C# string literals are double quote delimited ( char literals are single quote delimited). Strings are reference types so it is easy for two or more string variables to refer to the same string object. The keyword string is an alias for the System.String class in exactly the same way that int is an alias for the System.Int32 struct.

namespace System {
  public sealed class String : ... {
    ...
    public static bool operator==(
          String lhs, String rhs) { ... }
    public static bool operator!=(
          String lhs, String rhs) { ... }
    ...
    public int Length { get { ... } }
    public char this[int index]
      { get { ... } }
    ...
    public CharEnumerator GetEumerator()
      { ... }
    ...
  }
}

The String class supports a readonly indexer (it contains a get accessor but no set accessor). The C# string type is an immutable type (just like in Java). The string equality and inequality operators are overloaded but the relational operators (< <= > >=) are not. The StringBuilder class is the mutable companion to string and lives in the System.Text namespace. You can iterate through a string expression using a foreach statement.

Arrays

C# arrays are reference types. The size of the array is not part of the array type. You can declare rectangular arrays of any rank (Java supports only one dimensional rectangular arrays).

int[] row;
int[,] grid;

Array instances are created using the new keyword. Array elements are default initialised to zero ( enum s and numeric types), false (bool), or null (reference types).

row = new int[42];
grid = new int[9,6];

Array instances can be initialised. A useful initialisation shorthand does not work for assignment.

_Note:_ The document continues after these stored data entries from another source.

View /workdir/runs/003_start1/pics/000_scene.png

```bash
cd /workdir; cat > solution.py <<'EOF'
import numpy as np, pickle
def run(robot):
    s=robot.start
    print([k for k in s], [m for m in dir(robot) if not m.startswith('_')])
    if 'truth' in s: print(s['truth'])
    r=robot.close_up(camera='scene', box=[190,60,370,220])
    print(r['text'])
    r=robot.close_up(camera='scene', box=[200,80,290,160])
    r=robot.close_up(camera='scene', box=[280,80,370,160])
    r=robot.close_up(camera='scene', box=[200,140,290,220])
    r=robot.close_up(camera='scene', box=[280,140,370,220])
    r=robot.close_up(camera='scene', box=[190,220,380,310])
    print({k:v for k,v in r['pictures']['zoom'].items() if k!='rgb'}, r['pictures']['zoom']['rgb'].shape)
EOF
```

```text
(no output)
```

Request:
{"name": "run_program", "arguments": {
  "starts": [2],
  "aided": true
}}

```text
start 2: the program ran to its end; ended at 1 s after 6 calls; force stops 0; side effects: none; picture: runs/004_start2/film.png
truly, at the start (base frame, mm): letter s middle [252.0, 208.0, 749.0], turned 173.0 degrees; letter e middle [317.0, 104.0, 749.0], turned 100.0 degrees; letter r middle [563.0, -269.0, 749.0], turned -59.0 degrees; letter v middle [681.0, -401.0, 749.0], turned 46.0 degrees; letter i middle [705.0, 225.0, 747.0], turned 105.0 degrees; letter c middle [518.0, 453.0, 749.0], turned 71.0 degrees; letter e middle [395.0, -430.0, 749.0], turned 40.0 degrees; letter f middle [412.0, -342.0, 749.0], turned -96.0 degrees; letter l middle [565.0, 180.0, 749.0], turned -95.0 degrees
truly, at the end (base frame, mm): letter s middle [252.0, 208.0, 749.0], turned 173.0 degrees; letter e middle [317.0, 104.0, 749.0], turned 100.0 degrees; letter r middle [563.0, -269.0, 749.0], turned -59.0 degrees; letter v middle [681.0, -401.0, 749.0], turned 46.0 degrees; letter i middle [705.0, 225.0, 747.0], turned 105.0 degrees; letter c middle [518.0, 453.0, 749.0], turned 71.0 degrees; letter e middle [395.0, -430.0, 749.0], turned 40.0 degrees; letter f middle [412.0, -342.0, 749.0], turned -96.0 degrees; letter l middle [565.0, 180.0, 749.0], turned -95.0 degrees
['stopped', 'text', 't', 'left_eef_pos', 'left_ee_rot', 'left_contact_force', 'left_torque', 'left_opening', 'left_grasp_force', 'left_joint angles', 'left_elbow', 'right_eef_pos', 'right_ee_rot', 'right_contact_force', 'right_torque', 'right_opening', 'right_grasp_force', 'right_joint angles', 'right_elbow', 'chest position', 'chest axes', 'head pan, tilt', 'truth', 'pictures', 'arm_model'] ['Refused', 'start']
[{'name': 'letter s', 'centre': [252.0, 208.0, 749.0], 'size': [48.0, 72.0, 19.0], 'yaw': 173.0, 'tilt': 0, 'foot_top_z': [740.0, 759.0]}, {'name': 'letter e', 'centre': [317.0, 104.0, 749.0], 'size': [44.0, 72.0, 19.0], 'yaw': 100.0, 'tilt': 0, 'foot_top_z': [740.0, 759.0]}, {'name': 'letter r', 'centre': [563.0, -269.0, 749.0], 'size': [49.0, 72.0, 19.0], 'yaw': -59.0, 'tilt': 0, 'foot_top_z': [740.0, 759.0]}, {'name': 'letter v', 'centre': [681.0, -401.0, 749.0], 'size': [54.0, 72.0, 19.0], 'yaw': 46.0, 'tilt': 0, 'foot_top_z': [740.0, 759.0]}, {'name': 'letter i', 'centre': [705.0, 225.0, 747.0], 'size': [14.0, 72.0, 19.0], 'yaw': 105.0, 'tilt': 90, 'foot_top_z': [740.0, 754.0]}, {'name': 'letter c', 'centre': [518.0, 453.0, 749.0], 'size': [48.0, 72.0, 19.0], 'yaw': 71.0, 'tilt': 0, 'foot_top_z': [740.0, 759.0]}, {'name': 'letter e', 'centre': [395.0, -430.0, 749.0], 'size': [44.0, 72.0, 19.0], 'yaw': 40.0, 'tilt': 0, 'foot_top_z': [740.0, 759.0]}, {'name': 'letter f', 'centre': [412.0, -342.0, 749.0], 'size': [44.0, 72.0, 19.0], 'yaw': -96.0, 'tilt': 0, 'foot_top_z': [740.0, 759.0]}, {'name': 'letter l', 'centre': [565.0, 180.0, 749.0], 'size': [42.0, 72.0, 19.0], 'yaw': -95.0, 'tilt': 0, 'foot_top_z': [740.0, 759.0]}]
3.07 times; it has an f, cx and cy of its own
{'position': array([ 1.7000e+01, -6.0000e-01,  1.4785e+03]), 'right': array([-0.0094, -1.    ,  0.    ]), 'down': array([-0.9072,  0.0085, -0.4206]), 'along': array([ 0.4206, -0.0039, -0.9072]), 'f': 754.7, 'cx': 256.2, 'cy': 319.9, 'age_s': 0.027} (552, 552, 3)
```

int[] row = new int[4]{1, 2, 3, 4};
                              // longhand
int[] row = { 1, 2, 3, 4 };  // shorthand
row = new int[4]{ 1, 2, 3, 4 };  // okay
row = {1, 2, 3, 4};  // compile time error

Array indexes start at zero and all array accesses are bounds checked ( IndexOutOfRangeException ). All arrays implicitly inherit from the System.Array class. This class brings array types into the CLR (Common Language Runtime) and provides some handy properties and methods:

namespace System {
  public abstract class Array : ... {
    ...
    public int Length { get { ... } }
    public int Rank { get { ... } }
    public int GetLength(int rank) { ... }
    public virtual IEnumerator
    GetEnumerator() { ... }
    ...
  }
}

The element type of an array can itself be an array creating a so called "ragged" array. Ragged arrays are not CLS compliant. You can use a foreach statement to iterate through a ragged array or through a rectangular array of any rank:

class ArrayIteration {
  static void Main() {
    int[] row = { 1, 2, 3, 4 };
    foreach (int number in row) { ... }
    int[,] grid = { { 1, 2 }, { 3, 4 } };
    foreach (int number in grid) { ... }
    int[][] ragged = { new int[2]{1,2},
                   new int[4]{3,4,5,6} };
    foreach (int[] array in ragged) {
      foreach (int number in array) { ... }
    }
  }
}

Boxing

An object reference can be initialised with a value. This does not create a reference referring into the stack (which is just as well!). Instead the CLR makes a copy of the value on the heap and the reference refers to this copy. The copy is created using a plain bitwise copy (guaranteed to never throw an exception). This is called boxing. Extracting a boxed value back into a local value is called unboxing and requires an explicit cast. When unboxing the CLR checks if the boxed value has the exact type specified in the cast (conversions are not considered). If it doesn't the CLR throws an InvalidCastException . C# uses boxing as part of the params mechanism to create typesafe variadic methods (methods that can accept a variable number of arguments of any type).

struct CoOrdinate {
  ...
  private int x, y;
}
class Boxing {
  static void Main() {
    CoOrdinate pos;
    pos.X = 1;
    pos.Y = 2;
    object o = pos; // boxes
    ...
    CoOrdinate copy = (CoOrdinate)o;
                        // cast to unbox
  }
}
Boxing

Figure 2. Boxing

Type Relationships

Inheritance

C# supports the same single inheritance model as Java; a class can extend at most one other class (in fact a class always extends exactly one class since all classes implicitly extend System.Object ). A struct cannot act as a base type or be derived from. A derived class can access non-private members of its immediate base class using the base keyword. Unlike Java (and like C++) by default C# methods, indexers, properties, and events are not virtual. The virtual keyword specifies the first implementation. The override keyword specifies another implementation. The sealed override combination specifies the last implementation.

class Token {
  ...
  public virtual CoOrdinate Location {
    get {
      ...
    }
  }
}
class LiteralToken : Token {
  ...
  public LiteralToken(string symbol) {
    ...
  }
  public override CoOrdinate Location {
    get {
      ...
    }
  }
}
class StringLiteralToken : LiteralToken {
  ...
  public StringLiteralToken(string
                 symbol) : base(symbol) {
    ...
  }
  public sealed override
                    CoOrdinate Location {
    get {
      ...
    }
  }
}

Interfaces

C# interfaces contain only the names of methods. Method bodies are not allowed. Access modifiers are not allowed (all methods are implicitly public). Fields are not allowed (not even static ones). Static methods are not allowed (so no operators). Nested types are not allowed. Properties, indexers, and events (again with no bodies) are allowed though. An interface, struct, or class can have as many base interfaces as it likes.

interface IToken {
  ...
  CoOrdinate Location { get; }
}

A struct or class must implement all its inherited interface methods. Interface methods can be implemented implicitly or explicitly.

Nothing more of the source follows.